A small program for 'tinting' colors by values. Also supports inverting colors.
command | output |
---|---|
colort 1 "#000000" |
#010101 |
colort -l 1 "#FFFFFF" |
#FFFFFF |
colort -l 1 "#FFFFFF" |
#FFFFFF , exit status 0 |
colort -i "#000000" |
#FFFFFF |
colort 60 "#000000" |
#3C3C3C |
colort -60 "#000000" |
#C4C4C4 |
colort -s 4 1 "spam000000spam" |
spam010101spam |
colort -t -s 4 1 "spam000000spam" |
010101 |
colort -t "ff000000" |
000000 |
colort -r 1 "#000000" |
#010000 |
- The color is assumed to be the last 6 chars of the input string (can be changed with
-s
) - If the tint value is omitted, defaults to 0.
- The
-l
flag limits color tinting by not letting values roll around.- if 2 or more of RGB is limited when this is turned on, exit status of 1.
- The
-i
flag inverts colors. - The
-s
flag selects the index in the input string to start getting color from. - The
-t
flag makes the output only the color string - The
-c
flag calculates the contrast of the color. If this evaluates to black, exit status 0. If white, exit status 1. - If the -r, -g, or -b flags are used, red, green, or blue are affected by the operation respectively.
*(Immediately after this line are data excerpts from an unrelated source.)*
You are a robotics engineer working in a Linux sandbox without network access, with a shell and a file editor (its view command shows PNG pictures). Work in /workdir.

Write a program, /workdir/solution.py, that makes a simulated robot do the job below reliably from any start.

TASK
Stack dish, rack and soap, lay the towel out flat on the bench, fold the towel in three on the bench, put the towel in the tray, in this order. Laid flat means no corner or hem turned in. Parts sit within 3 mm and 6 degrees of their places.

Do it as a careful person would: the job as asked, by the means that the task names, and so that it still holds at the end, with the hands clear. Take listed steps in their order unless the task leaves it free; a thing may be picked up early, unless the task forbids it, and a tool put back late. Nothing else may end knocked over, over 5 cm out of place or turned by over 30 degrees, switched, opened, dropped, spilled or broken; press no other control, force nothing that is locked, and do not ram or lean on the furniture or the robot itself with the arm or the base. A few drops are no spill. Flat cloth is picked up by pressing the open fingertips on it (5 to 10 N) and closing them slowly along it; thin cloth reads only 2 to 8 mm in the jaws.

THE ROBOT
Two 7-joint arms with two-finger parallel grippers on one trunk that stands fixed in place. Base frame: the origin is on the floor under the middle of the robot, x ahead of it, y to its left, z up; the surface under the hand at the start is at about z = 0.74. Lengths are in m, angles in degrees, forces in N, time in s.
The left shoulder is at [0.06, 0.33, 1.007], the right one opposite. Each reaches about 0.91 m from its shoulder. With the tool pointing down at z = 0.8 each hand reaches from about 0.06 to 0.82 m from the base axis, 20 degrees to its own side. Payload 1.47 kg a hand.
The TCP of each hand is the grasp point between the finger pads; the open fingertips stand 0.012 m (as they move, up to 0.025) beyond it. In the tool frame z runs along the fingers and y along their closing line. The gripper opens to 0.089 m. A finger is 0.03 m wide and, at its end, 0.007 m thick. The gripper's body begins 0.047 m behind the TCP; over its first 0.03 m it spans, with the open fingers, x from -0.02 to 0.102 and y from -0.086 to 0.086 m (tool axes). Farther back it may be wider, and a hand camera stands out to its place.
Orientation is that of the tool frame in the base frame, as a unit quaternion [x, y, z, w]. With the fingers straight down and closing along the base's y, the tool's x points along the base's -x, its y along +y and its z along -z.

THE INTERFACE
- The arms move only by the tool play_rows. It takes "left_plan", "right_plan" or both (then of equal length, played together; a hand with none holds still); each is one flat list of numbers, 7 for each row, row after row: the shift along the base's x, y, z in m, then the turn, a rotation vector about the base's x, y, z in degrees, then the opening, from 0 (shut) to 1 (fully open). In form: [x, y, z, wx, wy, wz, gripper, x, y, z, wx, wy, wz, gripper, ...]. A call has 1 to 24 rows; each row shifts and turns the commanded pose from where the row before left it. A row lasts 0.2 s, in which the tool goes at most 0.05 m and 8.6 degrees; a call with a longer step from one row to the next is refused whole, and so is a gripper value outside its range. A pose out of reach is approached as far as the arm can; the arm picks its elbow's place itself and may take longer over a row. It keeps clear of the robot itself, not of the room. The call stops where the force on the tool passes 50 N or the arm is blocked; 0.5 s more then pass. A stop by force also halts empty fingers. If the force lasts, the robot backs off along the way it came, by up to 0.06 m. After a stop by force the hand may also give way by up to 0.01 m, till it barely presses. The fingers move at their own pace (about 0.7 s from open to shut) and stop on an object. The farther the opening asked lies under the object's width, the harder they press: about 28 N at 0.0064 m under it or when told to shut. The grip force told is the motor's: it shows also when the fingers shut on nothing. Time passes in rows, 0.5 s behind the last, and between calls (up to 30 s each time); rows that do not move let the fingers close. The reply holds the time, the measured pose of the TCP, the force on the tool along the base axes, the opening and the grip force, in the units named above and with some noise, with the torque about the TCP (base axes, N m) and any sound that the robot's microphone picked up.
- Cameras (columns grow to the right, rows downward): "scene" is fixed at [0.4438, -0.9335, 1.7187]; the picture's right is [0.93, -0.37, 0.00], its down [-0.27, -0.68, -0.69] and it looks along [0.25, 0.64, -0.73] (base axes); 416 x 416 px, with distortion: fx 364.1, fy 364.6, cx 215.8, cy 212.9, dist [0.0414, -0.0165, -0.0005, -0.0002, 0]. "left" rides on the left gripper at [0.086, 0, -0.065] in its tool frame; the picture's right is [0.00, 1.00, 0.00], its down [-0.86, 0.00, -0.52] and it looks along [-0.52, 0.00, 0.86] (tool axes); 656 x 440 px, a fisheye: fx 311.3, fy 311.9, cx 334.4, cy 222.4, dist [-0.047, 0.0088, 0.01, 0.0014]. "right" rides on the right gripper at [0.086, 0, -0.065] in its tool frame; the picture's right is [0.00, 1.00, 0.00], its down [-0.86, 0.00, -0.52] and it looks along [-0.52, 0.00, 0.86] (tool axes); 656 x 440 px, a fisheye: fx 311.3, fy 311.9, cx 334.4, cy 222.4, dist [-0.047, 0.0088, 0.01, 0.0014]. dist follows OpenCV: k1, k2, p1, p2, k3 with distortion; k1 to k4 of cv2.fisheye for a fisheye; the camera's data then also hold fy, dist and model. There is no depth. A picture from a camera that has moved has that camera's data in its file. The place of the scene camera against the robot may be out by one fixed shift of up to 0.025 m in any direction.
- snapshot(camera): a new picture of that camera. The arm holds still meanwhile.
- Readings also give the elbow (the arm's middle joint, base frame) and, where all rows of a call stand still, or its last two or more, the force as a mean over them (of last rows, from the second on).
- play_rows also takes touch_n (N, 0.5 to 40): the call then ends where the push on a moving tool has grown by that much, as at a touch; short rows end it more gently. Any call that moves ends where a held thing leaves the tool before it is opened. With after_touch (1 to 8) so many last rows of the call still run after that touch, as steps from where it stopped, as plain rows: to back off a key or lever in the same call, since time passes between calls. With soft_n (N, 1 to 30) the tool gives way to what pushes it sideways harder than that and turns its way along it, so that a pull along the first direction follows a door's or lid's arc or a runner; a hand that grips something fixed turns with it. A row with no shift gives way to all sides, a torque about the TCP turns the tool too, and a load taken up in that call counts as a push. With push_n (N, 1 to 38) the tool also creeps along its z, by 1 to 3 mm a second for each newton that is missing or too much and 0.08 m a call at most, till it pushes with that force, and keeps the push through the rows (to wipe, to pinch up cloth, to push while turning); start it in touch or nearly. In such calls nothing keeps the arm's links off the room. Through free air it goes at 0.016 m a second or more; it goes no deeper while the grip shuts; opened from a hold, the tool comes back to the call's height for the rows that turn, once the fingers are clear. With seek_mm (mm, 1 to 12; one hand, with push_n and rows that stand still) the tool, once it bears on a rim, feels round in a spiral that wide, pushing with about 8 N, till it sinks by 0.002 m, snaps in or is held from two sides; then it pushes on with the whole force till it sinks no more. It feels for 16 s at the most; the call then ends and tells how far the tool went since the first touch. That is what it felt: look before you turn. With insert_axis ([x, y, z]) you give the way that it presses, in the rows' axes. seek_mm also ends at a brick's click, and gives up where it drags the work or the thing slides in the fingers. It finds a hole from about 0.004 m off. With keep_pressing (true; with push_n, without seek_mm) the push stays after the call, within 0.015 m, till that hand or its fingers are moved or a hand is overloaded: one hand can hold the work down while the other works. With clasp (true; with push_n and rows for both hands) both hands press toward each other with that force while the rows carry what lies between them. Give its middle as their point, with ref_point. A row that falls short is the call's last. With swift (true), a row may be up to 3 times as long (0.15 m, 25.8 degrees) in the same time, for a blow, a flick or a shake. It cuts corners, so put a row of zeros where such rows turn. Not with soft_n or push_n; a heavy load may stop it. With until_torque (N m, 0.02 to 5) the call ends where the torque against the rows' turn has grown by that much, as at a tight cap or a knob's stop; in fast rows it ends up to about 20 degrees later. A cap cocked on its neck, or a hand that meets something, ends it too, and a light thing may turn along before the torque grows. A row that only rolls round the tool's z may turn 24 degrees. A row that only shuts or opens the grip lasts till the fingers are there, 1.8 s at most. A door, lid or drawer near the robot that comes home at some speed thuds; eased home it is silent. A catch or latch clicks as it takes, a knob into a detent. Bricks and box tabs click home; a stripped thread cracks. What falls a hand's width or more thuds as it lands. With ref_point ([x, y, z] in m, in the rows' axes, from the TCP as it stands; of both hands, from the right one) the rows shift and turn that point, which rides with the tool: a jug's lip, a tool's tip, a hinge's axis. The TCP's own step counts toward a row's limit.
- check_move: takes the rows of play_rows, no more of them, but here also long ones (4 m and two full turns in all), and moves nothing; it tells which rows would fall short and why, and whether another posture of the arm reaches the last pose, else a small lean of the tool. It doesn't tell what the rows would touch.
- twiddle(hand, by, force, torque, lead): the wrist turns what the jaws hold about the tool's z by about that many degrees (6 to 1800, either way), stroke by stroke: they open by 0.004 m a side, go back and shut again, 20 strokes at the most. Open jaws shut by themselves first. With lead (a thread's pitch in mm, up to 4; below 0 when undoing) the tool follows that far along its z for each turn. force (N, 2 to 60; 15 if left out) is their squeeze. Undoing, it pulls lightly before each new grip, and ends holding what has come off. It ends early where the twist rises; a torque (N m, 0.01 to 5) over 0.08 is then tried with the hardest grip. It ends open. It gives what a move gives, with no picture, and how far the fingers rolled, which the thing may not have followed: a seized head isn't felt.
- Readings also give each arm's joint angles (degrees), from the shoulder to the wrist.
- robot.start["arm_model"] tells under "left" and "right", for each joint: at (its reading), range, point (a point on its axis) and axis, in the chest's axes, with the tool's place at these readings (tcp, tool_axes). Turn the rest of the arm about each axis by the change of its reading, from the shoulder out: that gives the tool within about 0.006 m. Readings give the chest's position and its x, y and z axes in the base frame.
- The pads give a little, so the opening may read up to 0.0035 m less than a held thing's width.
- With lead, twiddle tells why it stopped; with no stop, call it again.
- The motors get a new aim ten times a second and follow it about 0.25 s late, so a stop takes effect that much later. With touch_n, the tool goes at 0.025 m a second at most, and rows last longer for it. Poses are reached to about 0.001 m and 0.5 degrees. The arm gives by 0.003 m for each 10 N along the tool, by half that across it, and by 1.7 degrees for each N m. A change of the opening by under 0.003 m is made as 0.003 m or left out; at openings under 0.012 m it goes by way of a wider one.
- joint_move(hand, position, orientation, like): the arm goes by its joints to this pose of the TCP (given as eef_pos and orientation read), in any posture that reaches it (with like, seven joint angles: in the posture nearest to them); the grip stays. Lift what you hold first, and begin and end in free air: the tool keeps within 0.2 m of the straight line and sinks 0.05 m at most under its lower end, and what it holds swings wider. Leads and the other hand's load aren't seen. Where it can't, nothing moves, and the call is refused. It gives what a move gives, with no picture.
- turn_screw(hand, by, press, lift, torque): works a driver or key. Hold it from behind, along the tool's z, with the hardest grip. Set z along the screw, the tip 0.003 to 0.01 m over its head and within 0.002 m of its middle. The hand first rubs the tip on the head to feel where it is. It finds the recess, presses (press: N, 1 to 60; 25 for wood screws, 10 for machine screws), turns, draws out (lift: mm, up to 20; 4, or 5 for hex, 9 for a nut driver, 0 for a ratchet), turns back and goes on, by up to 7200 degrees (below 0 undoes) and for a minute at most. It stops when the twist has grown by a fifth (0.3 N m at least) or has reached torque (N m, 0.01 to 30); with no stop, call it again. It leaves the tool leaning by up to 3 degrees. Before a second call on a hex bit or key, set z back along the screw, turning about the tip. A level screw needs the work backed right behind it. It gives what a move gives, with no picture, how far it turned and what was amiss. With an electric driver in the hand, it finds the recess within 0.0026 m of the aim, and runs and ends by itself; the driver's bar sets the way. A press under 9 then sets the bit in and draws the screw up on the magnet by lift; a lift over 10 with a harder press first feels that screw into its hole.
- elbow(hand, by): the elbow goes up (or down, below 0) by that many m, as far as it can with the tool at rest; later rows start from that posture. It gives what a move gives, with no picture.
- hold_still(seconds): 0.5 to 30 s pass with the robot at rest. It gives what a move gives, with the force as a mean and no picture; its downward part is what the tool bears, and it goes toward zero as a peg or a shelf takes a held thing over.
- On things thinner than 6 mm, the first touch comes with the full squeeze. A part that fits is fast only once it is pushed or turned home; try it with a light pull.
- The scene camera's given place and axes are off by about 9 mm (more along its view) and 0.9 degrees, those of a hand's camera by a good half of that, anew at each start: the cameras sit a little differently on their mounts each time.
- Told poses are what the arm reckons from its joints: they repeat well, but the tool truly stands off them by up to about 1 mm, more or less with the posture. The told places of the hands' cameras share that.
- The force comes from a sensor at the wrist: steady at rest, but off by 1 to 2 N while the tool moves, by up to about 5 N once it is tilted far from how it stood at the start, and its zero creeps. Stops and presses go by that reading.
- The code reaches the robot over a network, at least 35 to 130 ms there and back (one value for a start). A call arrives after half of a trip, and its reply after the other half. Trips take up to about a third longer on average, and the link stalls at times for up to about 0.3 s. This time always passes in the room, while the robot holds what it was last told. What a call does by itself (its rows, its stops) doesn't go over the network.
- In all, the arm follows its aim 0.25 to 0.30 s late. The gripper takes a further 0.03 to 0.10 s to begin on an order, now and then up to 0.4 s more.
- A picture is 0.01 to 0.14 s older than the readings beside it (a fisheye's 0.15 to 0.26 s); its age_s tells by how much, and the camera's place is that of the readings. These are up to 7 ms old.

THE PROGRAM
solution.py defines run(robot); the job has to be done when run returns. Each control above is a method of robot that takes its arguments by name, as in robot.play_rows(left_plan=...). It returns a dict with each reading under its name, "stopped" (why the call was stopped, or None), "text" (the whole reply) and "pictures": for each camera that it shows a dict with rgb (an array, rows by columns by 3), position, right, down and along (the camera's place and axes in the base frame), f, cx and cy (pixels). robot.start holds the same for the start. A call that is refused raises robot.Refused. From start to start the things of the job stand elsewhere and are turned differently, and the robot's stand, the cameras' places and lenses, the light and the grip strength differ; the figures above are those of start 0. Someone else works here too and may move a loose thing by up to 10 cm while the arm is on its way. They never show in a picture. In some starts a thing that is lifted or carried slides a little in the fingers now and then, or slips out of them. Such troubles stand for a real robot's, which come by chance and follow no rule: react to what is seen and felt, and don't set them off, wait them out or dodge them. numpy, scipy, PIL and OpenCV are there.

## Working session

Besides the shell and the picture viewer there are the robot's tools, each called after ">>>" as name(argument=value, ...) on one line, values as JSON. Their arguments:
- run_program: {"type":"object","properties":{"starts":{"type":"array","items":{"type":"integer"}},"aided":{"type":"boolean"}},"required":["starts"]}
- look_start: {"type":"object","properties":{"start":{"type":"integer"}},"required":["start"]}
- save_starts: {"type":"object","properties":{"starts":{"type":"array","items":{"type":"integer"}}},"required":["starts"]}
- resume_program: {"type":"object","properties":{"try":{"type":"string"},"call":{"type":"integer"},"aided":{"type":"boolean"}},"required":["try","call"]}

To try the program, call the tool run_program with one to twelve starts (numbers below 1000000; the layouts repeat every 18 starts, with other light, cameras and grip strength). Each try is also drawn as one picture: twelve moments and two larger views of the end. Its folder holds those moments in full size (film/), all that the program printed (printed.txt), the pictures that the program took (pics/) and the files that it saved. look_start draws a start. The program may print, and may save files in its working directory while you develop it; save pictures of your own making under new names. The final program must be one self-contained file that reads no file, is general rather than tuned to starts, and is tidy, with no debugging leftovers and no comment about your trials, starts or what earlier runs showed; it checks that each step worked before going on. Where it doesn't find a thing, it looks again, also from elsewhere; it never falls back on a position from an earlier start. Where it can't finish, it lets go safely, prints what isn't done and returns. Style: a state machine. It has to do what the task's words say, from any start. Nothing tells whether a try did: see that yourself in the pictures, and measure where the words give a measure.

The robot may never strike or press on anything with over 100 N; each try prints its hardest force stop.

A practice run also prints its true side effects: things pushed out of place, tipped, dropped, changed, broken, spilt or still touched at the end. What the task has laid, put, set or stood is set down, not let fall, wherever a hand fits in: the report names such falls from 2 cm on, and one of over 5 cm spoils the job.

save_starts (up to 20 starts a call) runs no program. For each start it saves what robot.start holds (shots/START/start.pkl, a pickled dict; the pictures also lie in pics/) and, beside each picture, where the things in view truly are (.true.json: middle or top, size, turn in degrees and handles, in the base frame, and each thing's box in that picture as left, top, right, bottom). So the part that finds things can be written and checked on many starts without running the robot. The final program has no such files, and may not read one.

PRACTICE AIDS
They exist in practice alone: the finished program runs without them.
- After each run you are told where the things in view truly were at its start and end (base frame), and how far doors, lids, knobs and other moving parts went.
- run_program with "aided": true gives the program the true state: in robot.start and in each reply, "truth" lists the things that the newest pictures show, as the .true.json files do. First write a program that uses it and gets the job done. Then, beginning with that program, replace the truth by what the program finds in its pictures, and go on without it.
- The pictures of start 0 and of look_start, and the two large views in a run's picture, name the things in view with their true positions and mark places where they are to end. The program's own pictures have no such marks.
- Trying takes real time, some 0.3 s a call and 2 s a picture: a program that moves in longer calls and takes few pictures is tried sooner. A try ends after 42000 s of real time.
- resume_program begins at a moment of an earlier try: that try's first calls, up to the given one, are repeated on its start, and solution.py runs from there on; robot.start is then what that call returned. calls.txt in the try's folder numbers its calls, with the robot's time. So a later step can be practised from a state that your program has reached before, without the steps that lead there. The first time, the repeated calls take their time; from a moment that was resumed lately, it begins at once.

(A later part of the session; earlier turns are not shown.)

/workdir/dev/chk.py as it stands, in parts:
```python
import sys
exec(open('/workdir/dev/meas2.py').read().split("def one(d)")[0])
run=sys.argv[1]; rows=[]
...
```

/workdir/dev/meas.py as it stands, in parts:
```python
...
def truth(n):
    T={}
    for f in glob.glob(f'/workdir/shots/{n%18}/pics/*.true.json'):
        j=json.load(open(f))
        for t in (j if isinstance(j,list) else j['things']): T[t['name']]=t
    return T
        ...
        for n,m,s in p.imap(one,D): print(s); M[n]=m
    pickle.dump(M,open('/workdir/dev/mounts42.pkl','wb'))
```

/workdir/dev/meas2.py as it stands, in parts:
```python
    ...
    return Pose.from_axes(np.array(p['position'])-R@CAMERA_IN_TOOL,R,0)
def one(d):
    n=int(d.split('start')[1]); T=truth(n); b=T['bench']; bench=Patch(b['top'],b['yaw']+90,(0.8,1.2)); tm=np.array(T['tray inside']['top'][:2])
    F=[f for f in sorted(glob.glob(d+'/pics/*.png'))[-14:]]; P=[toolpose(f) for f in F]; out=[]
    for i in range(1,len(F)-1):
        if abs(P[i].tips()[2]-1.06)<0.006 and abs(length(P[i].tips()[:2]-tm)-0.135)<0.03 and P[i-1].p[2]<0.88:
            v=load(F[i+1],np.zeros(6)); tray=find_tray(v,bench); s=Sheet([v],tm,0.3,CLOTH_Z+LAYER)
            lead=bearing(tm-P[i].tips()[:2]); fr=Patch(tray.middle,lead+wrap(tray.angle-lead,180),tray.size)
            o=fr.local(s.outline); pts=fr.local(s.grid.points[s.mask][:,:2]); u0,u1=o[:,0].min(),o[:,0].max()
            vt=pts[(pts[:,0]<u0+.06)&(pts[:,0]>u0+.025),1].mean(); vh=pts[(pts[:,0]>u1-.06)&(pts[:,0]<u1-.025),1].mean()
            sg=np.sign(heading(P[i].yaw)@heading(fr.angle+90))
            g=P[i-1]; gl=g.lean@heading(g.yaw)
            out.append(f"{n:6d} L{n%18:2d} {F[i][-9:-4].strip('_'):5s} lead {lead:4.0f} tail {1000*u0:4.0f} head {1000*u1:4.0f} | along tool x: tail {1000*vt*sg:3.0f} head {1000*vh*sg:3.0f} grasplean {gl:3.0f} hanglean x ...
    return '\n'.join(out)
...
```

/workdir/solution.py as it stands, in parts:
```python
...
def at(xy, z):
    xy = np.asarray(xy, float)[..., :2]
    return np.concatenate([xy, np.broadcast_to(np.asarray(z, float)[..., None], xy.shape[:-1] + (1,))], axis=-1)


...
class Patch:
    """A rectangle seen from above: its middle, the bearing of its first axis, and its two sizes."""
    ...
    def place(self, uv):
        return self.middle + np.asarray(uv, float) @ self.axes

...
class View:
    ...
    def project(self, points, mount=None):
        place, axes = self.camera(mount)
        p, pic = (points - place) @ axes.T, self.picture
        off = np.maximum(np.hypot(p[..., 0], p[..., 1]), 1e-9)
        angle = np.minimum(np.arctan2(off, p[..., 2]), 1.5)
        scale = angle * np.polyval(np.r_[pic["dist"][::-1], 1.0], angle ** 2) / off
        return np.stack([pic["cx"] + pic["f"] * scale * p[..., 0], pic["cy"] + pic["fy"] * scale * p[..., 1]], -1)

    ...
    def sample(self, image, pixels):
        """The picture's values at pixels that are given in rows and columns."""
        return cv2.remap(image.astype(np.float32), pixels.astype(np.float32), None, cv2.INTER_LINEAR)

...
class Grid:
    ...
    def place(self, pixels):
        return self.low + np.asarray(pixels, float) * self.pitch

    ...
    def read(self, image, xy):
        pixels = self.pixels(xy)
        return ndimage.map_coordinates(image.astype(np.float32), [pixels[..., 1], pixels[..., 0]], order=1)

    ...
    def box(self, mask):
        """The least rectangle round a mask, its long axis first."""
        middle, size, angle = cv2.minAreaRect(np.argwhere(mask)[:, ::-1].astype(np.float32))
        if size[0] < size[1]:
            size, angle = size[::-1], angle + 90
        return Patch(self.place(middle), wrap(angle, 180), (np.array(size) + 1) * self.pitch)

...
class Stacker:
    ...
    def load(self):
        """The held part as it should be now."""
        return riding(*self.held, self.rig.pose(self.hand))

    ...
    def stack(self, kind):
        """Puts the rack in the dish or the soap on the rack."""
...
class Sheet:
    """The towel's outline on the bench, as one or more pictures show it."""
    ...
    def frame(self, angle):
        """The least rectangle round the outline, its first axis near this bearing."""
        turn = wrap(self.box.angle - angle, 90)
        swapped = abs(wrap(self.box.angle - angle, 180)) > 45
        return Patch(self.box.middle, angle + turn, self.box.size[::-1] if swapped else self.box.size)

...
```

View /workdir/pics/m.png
- The tint value can be within the set of values supported by a
long
datatype.
Invert a background color to have readable text on any background:
Auto-determine select and icon colors for GTK themes based on the background (using oomox and acyl in these examples)
Select_color="$(colort -c "$BG" && colort 25 "$BG" || colort -25 "$BG")"
- If the background contrast is 'dark', tint up, else tint down.
Icon_color="$(colort -c "$BG" && colort -l 80 "$BG" || colort -l -80 "$BG")"
- the same logic, but tinted further to make icons more bold, and a flag to top out at white or black.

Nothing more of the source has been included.